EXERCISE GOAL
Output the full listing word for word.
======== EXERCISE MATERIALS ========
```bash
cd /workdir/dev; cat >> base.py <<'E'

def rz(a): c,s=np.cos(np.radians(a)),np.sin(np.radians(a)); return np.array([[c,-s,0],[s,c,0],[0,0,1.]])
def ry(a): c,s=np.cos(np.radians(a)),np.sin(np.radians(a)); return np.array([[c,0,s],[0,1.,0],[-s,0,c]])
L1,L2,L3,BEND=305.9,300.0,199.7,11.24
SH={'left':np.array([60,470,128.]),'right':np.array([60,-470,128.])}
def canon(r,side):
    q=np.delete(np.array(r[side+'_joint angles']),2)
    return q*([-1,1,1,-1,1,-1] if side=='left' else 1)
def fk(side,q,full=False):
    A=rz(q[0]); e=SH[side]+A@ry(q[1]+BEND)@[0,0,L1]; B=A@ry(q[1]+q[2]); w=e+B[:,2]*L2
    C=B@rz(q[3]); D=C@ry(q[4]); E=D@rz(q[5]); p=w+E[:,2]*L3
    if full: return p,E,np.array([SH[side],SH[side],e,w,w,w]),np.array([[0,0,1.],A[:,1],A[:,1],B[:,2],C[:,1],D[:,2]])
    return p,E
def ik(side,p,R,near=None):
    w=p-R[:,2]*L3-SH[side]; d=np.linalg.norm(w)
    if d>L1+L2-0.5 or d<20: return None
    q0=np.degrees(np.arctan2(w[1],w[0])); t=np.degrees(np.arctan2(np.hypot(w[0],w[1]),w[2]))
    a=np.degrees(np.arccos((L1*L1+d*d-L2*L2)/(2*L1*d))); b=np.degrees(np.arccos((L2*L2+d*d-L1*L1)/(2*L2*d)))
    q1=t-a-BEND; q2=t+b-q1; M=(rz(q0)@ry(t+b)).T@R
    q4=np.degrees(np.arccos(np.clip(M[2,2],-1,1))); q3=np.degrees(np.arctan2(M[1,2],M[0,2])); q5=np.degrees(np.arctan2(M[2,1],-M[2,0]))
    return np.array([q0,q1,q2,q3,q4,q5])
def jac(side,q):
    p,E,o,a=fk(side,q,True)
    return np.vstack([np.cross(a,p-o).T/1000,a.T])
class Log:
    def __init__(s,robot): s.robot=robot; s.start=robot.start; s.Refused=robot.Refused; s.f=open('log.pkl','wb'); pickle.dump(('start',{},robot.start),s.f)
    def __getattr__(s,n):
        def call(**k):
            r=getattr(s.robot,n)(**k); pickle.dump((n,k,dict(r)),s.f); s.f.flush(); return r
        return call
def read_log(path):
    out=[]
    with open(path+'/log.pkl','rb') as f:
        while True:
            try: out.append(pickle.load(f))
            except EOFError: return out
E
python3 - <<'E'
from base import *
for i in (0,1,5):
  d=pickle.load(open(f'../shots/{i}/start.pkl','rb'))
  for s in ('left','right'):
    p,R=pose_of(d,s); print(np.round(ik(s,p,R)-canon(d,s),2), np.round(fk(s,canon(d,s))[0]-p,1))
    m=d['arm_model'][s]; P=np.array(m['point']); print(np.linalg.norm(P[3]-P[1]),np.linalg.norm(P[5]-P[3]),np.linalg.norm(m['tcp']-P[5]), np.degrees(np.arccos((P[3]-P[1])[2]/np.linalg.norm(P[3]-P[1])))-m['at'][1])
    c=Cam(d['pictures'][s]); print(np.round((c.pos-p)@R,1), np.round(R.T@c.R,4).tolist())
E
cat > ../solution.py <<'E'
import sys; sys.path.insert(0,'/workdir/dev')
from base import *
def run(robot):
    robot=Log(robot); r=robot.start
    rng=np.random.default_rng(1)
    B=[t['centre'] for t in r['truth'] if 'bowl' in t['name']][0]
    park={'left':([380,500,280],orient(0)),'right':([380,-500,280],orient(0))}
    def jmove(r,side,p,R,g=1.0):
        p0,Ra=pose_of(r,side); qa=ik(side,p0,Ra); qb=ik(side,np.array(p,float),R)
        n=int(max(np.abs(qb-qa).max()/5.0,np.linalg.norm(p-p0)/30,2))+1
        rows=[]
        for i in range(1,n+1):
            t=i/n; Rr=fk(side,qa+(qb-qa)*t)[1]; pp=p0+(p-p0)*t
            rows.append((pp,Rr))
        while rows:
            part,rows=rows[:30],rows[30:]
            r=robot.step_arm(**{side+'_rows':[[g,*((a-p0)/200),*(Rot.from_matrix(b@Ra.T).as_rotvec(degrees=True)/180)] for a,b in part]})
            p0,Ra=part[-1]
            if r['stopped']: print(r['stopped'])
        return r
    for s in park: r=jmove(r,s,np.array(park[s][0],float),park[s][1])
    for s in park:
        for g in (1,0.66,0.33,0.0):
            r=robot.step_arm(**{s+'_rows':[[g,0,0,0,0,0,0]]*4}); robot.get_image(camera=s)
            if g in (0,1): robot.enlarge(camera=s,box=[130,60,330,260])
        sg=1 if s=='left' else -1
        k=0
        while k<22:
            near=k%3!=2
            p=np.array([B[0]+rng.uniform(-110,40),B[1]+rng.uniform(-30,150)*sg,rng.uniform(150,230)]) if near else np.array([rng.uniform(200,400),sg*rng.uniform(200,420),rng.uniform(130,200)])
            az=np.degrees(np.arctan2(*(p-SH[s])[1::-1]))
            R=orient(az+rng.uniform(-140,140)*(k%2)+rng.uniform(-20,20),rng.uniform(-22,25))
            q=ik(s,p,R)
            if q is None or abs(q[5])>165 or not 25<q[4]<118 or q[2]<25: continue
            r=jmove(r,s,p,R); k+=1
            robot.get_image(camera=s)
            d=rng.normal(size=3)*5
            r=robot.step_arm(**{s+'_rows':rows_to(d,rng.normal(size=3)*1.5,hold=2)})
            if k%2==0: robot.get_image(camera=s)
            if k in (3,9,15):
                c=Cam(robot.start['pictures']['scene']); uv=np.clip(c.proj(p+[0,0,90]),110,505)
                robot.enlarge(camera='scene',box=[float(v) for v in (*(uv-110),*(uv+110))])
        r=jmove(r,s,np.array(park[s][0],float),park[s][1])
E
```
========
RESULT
```bash
cd /workdir/dev; cat >> base.py <<'E'

def rz(a): c,s=np.cos(np.radians(a)),np.sin(np.radians(a)); return np.array([[c,-s,0],[s,c,0],[0,0,1.]])
def ry(a): c,s=np.cos(np.radians(a)),np.sin(np.radians(a)); return np.array([[c,0,s],[0,1.,0],[-s,0,c]])
L1,L2,L3,BEND=305.9,300.0,199.7,11.24
SH={'left':np.array([60,470,128.]),'right':np.array([60,-470,128.])}
def canon(r,side):
    q=np.delete(np.array(r[side+'_joint angles']),2)
    return q*([-1,1,1,-1,1,-1] if side=='left' else 1)
def fk(side,q,full=False):
    A=rz(q[0]); e=SH[side]+A@ry(q[1]+BEND)@[0,0,L1]; B=A@ry(q[1]+q[2]); w=e+B[:,2]*L2
    C=B@rz(q[3]); D=C@ry(q[4]); E=D@rz(q[5]); p=w+E[:,2]*L3
    if full: return p,E,np.array([SH[side],SH[side],e,w,w,w]),np.array([[0,0,1.],A[:,1],A[:,1],B[:,2],C[:,1],D[:,2]])
    return p,E
def ik(side,p,R,near=None):
    w=p-R[:,2]*L3-SH[side]; d=np.linalg.norm(w)
    if d>L1+L2-0.5 or d<20: return None
    q0=np.degrees(np.arctan2(w[1],w[0])); t=np.degrees(np.arctan2(np.hypot(w[0],w[1]),w[2]))
    a=np.degrees(np.arccos((L1*L1+d*d-L2*L2)/(2*L1*d))); b=np.degrees(np.arccos((L2*L2+d*d-L1*L1)/(2*L2*d)))
    q1=t-a-BEND; q2=t+b-q1; M=(rz(q0)@ry(t+b)).T@R
    q4=np.degrees(np.arccos(np.clip(M[2,2],-1,1))); q3=np.degrees(np.arctan2(M[1,2],M[0,2])); q5=np.degrees(np.arctan2(M[2,1],-M[2,0]))
    return np.array([q0,q1,q2,q3,q4,q5])
def jac(side,q):
    p,E,o,a=fk(side,q,True)
    return np.vstack([np.cross(a,p-o).T/1000,a.T])
class Log:
    def __init__(s,robot): s.robot=robot; s.start=robot.start; s.Refused=robot.Refused; s.f=open('log.pkl','wb'); pickle.dump(('start',{},robot.start),s.f)
    def __getattr__(s,n):
        def call(**k):
            r=getattr(s.robot,n)(**k); pickle.dump((n,k,dict(r)),s.f); s.f.flush(); return r
        return call
def read_log(path):
    out=[]
    with open(path+'/log.pkl','rb') as f:
        while True:
            try: out.append(pickle.load(f))
            except EOFError: return out
E
python3 - <<'E'
from base import *
for i in (0,1,5):
  d=pickle.load(open(f'../shots/{i}/start.pkl','rb'))
  for s in ('left','right'):
    p,R=pose_of(d,s); print(np.round(ik(s,p,R)-canon(d,s),2), np.round(fk(s,canon(d,s))[0]-p,1))
    m=d['arm_model'][s]; P=np.array(m['point']); print(np.linalg.norm(P[3]-P[1]),np.linalg.norm(P[5]-P[3]),np.linalg.norm(m['tcp']-P[5]), np.degrees(np.arccos((P[3]-P[1])[2]/np.linalg.norm(P[3]-P[1])))-m['at'][1])
    c=Cam(d['pictures'][s]); print(np.round((c.pos-p)@R,1), np.round(R.T@c.R,4).tolist())
E
cat > ../solution.py <<'E'
import sys; sys.path.insert(0,'/workdir/dev')
from base import *
def run(robot):
    robot=Log(robot); r=robot.start
    rng=np.random.default_rng(1)
    B=[t['centre'] for t in r['truth'] if 'bowl' in t['name']][0]
    park={'left':([380,500,280],orient(0)),'right':([380,-500,280],orient(0))}
    def jmove(r,side,p,R,g=1.0):
        p0,Ra=pose_of(r,side); qa=ik(side,p0,Ra); qb=ik(side,np.array(p,float),R)
        n=int(max(np.abs(qb-qa).max()/5.0,np.linalg.norm(p-p0)/30,2))+1
        rows=[]
        for i in range(1,n+1):
            t=i/n; Rr=fk(side,qa+(qb-qa)*t)[1]; pp=p0+(p-p0)*t
            rows.append((pp,Rr))
        while rows:
            part,rows=rows[:30],rows[30:]
            r=robot.step_arm(**{side+'_rows':[[g,*((a-p0)/200),*(Rot.from_matrix(b@Ra.T).as_rotvec(degrees=True)/180)] for a,b in part]})
            p0,Ra=part[-1]
            if r['stopped']: print(r['stopped'])
        return r
    for s in park: r=jmove(r,s,np.array(park[s][0],float),park[s][1])
    for s in park:
        for g in (1,0.66,0.33,0.0):
            r=robot.step_arm(**{s+'_rows':[[g,0,0,0,0,0,0]]*4}); robot.get_image(camera=s)
            if g in (0,1): robot.enlarge(camera=s,box=[130,60,330,260])
        sg=1 if s=='left' else -1
        k=0
        while k<22:
            near=k%3!=2
            p=np.array([B[0]+rng.uniform(-110,40),B[1]+rng.uniform(-30,150)*sg,rng.uniform(150,230)]) if near else np.array([rng.uniform(200,400),sg*rng.uniform(200,420),rng.uniform(130,200)])
            az=np.degrees(np.arctan2(*(p-SH[s])[1::-1]))
            R=orient(az+rng.uniform(-140,140)*(k%2)+rng.uniform(-20,20),rng.uniform(-22,25))
            q=ik(s,p,R)
            if q is None or abs(q[5])>165 or not 25<q[4]<118 or q[2]<25: continue
            r=jmove(r,s,p,R); k+=1
            robot.get_image(camera=s)
            d=rng.normal(size=3)*5
            r=robot.step_arm(**{s+'_rows':rows_to(d,rng.normal(size=3)*1.5,hold=2)})
            if k%2==0: robot.get_image(camera=s)
            if k in (3,9,15):
                c=Cam(robot.start['pictures']['scene']); uv=np.clip(c.proj(p+[0,0,90]),110,505)
                robot.enlarge(camera='scene',box=[float(v) for v in (*(uv-110),*(uv+110))])
        r=jmove(r,s,np.array(park[s][0],float),park[s][1])
E
```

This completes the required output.